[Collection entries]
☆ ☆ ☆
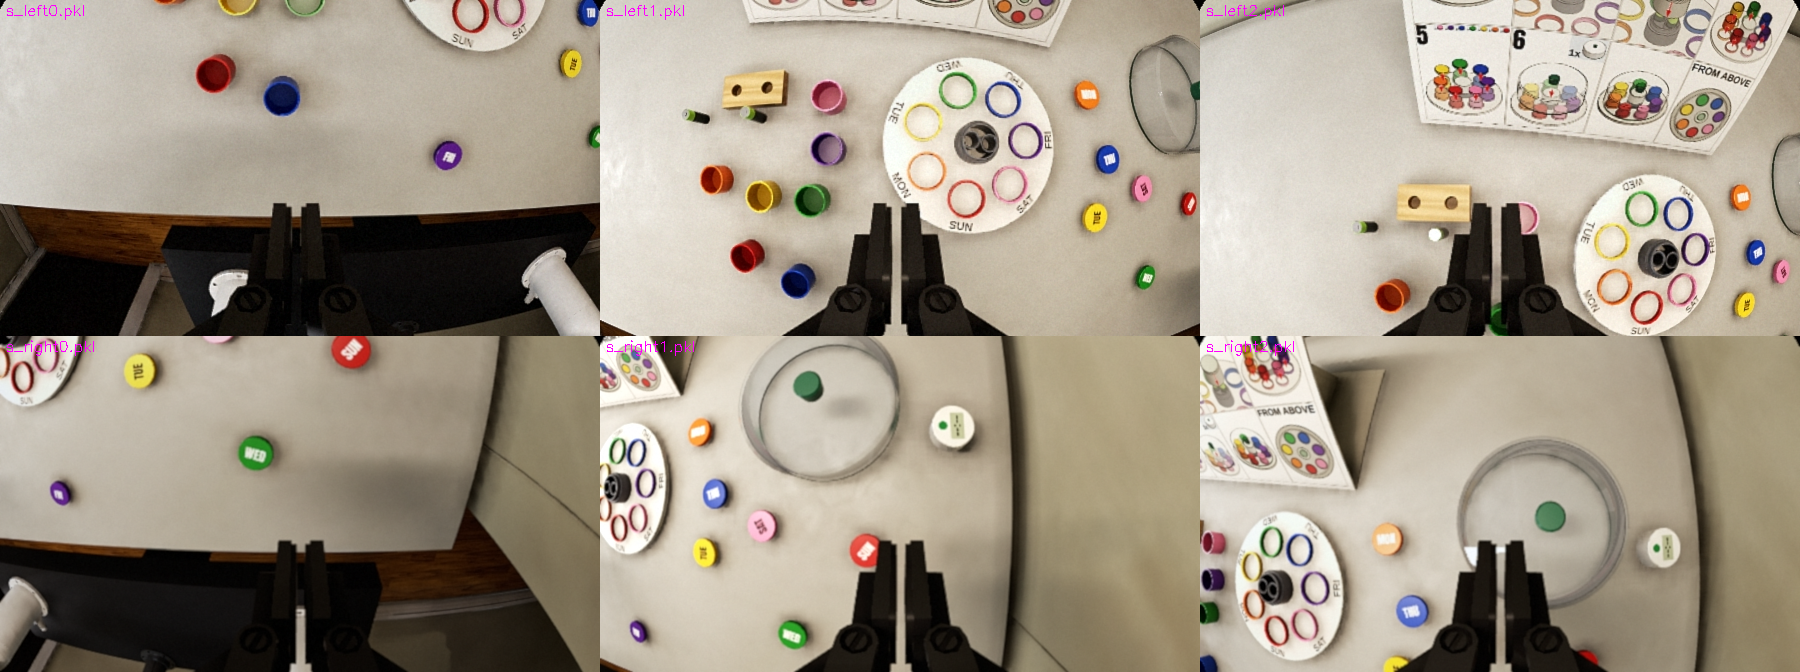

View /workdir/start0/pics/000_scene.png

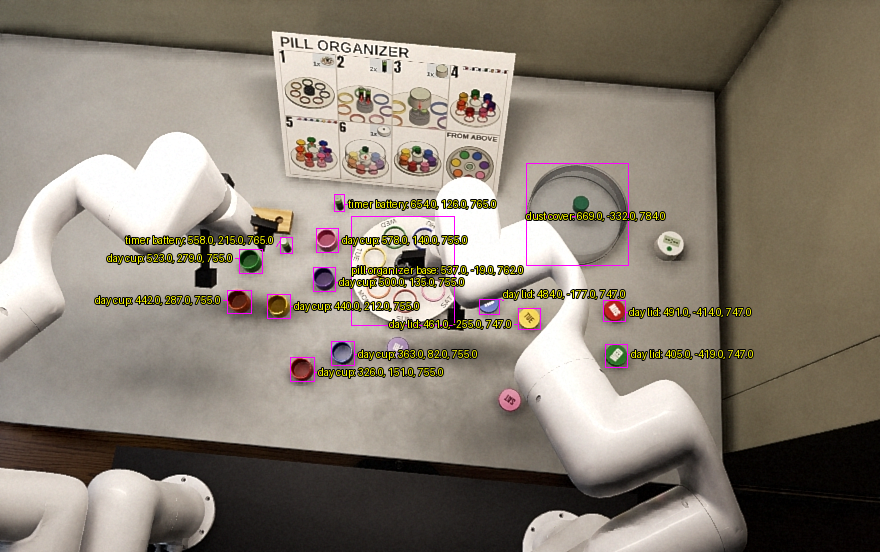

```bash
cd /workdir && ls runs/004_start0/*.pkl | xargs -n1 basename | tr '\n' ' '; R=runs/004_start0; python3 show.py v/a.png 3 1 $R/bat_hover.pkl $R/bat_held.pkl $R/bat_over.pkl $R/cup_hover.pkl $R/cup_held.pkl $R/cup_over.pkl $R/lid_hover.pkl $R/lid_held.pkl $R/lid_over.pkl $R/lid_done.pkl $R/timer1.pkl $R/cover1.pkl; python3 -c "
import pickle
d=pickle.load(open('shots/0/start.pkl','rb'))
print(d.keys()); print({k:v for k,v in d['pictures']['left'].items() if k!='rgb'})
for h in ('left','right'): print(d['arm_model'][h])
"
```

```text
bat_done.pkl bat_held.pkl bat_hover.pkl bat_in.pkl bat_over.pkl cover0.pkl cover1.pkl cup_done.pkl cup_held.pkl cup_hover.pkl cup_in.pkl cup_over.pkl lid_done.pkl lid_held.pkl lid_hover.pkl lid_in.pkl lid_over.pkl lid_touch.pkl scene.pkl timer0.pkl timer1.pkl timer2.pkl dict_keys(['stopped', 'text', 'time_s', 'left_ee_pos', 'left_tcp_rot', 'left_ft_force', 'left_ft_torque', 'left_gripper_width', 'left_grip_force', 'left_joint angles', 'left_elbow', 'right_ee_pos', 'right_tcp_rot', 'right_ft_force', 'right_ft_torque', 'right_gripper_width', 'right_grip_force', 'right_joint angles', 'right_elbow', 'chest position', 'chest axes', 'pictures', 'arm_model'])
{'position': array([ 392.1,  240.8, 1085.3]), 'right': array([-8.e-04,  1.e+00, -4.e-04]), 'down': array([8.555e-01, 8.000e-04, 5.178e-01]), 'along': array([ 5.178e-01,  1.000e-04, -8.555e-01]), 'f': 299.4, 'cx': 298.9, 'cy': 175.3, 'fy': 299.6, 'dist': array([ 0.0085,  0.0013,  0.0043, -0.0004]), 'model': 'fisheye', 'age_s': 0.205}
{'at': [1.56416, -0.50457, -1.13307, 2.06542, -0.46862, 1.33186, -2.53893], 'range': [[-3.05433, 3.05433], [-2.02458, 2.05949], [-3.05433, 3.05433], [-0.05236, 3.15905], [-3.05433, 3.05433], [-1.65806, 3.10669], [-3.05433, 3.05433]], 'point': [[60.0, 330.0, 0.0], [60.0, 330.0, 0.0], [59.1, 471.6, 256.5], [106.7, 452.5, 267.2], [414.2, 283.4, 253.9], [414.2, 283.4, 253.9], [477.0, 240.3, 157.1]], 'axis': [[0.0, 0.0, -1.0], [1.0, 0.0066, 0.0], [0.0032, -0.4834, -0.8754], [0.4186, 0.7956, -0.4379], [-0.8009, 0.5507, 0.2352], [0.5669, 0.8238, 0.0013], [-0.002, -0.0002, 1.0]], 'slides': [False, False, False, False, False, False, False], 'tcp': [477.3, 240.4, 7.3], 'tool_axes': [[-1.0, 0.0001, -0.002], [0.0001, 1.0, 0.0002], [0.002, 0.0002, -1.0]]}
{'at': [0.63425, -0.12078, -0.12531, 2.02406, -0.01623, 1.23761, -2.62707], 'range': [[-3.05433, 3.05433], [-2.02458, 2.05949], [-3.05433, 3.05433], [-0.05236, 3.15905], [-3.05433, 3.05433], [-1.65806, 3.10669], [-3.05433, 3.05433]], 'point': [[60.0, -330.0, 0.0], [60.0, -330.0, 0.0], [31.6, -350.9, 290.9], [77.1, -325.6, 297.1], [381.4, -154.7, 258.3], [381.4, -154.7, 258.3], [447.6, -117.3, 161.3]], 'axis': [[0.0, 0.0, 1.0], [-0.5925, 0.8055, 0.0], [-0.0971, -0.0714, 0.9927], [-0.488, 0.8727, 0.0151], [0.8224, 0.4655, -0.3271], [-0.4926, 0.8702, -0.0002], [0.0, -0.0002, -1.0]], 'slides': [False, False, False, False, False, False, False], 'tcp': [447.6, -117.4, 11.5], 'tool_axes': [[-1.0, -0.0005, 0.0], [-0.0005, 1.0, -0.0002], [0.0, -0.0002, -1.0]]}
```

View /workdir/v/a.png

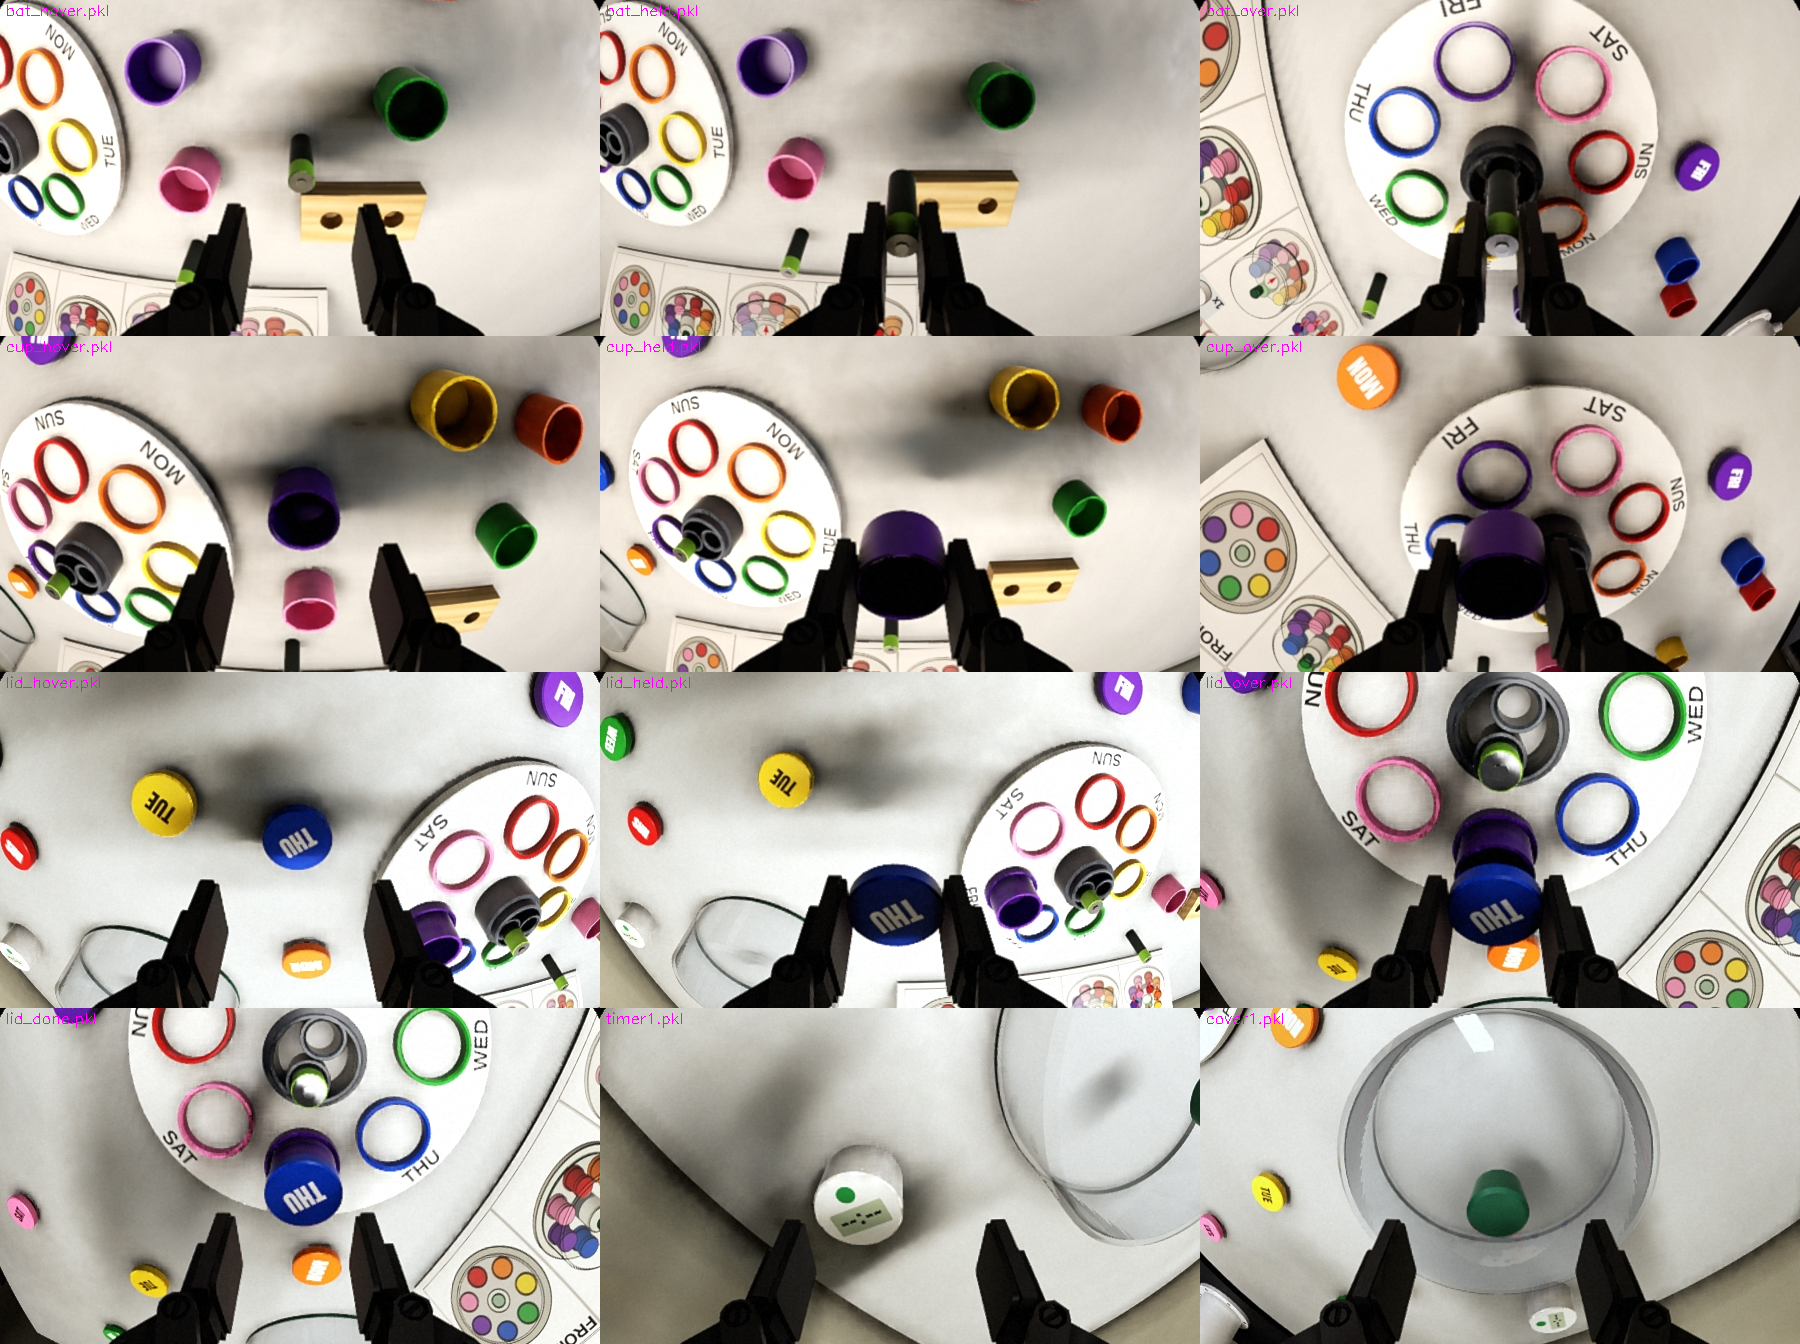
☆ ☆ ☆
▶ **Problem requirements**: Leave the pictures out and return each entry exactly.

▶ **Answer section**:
View /workdir/start0/pics/000_scene.png


```bash
cd /workdir && ls runs/004_start0/*.pkl | xargs -n1 basename | tr '\n' ' '; R=runs/004_start0; python3 show.py v/a.png 3 1 $R/bat_hover.pkl $R/bat_held.pkl $R/bat_over.pkl $R/cup_hover.pkl $R/cup_held.pkl $R/cup_over.pkl $R/lid_hover.pkl $R/lid_held.pkl $R/lid_over.pkl $R/lid_done.pkl $R/timer1.pkl $R/cover1.pkl; python3 -c "
import pickle
d=pickle.load(open('shots/0/start.pkl','rb'))
print(d.keys()); print({k:v for k,v in d['pictures']['left'].items() if k!='rgb'})
for h in ('left','right'): print(d['arm_model'][h])
"
```

```text
bat_done.pkl bat_held.pkl bat_hover.pkl bat_in.pkl bat_over.pkl cover0.pkl cover1.pkl cup_done.pkl cup_held.pkl cup_hover.pkl cup_in.pkl cup_over.pkl lid_done.pkl lid_held.pkl lid_hover.pkl lid_in.pkl lid_over.pkl lid_touch.pkl scene.pkl timer0.pkl timer1.pkl timer2.pkl dict_keys(['stopped', 'text', 'time_s', 'left_ee_pos', 'left_tcp_rot', 'left_ft_force', 'left_ft_torque', 'left_gripper_width', 'left_grip_force', 'left_joint angles', 'left_elbow', 'right_ee_pos', 'right_tcp_rot', 'right_ft_force', 'right_ft_torque', 'right_gripper_width', 'right_grip_force', 'right_joint angles', 'right_elbow', 'chest position', 'chest axes', 'pictures', 'arm_model'])
{'position': array([ 392.1,  240.8, 1085.3]), 'right': array([-8.e-04,  1.e+00, -4.e-04]), 'down': array([8.555e-01, 8.000e-04, 5.178e-01]), 'along': array([ 5.178e-01,  1.000e-04, -8.555e-01]), 'f': 299.4, 'cx': 298.9, 'cy': 175.3, 'fy': 299.6, 'dist': array([ 0.0085,  0.0013,  0.0043, -0.0004]), 'model': 'fisheye', 'age_s': 0.205}
{'at': [1.56416, -0.50457, -1.13307, 2.06542, -0.46862, 1.33186, -2.53893], 'range': [[-3.05433, 3.05433], [-2.02458, 2.05949], [-3.05433, 3.05433], [-0.05236, 3.15905], [-3.05433, 3.05433], [-1.65806, 3.10669], [-3.05433, 3.05433]], 'point': [[60.0, 330.0, 0.0], [60.0, 330.0, 0.0], [59.1, 471.6, 256.5], [106.7, 452.5, 267.2], [414.2, 283.4, 253.9], [414.2, 283.4, 253.9], [477.0, 240.3, 157.1]], 'axis': [[0.0, 0.0, -1.0], [1.0, 0.0066, 0.0], [0.0032, -0.4834, -0.8754], [0.4186, 0.7956, -0.4379], [-0.8009, 0.5507, 0.2352], [0.5669, 0.8238, 0.0013], [-0.002, -0.0002, 1.0]], 'slides': [False, False, False, False, False, False, False], 'tcp': [477.3, 240.4, 7.3], 'tool_axes': [[-1.0, 0.0001, -0.002], [0.0001, 1.0, 0.0002], [0.002, 0.0002, -1.0]]}
{'at': [0.63425, -0.12078, -0.12531, 2.02406, -0.01623, 1.23761, -2.62707], 'range': [[-3.05433, 3.05433], [-2.02458, 2.05949], [-3.05433, 3.05433], [-0.05236, 3.15905], [-3.05433, 3.05433], [-1.65806, 3.10669], [-3.05433, 3.05433]], 'point': [[60.0, -330.0, 0.0], [60.0, -330.0, 0.0], [31.6, -350.9, 290.9], [77.1, -325.6, 297.1], [381.4, -154.7, 258.3], [381.4, -154.7, 258.3], [447.6, -117.3, 161.3]], 'axis': [[0.0, 0.0, 1.0], [-0.5925, 0.8055, 0.0], [-0.0971, -0.0714, 0.9927], [-0.488, 0.8727, 0.0151], [0.8224, 0.4655, -0.3271], [-0.4926, 0.8702, -0.0002], [0.0, -0.0002, -1.0]], 'slides': [False, False, False, False, False, False, False], 'tcp': [447.6, -117.4, 11.5], 'tool_axes': [[-1.0, -0.0005, 0.0], [-0.0005, 1.0, -0.0002], [0.0, -0.0002, -1.0]]}
```

View /workdir/v/a.png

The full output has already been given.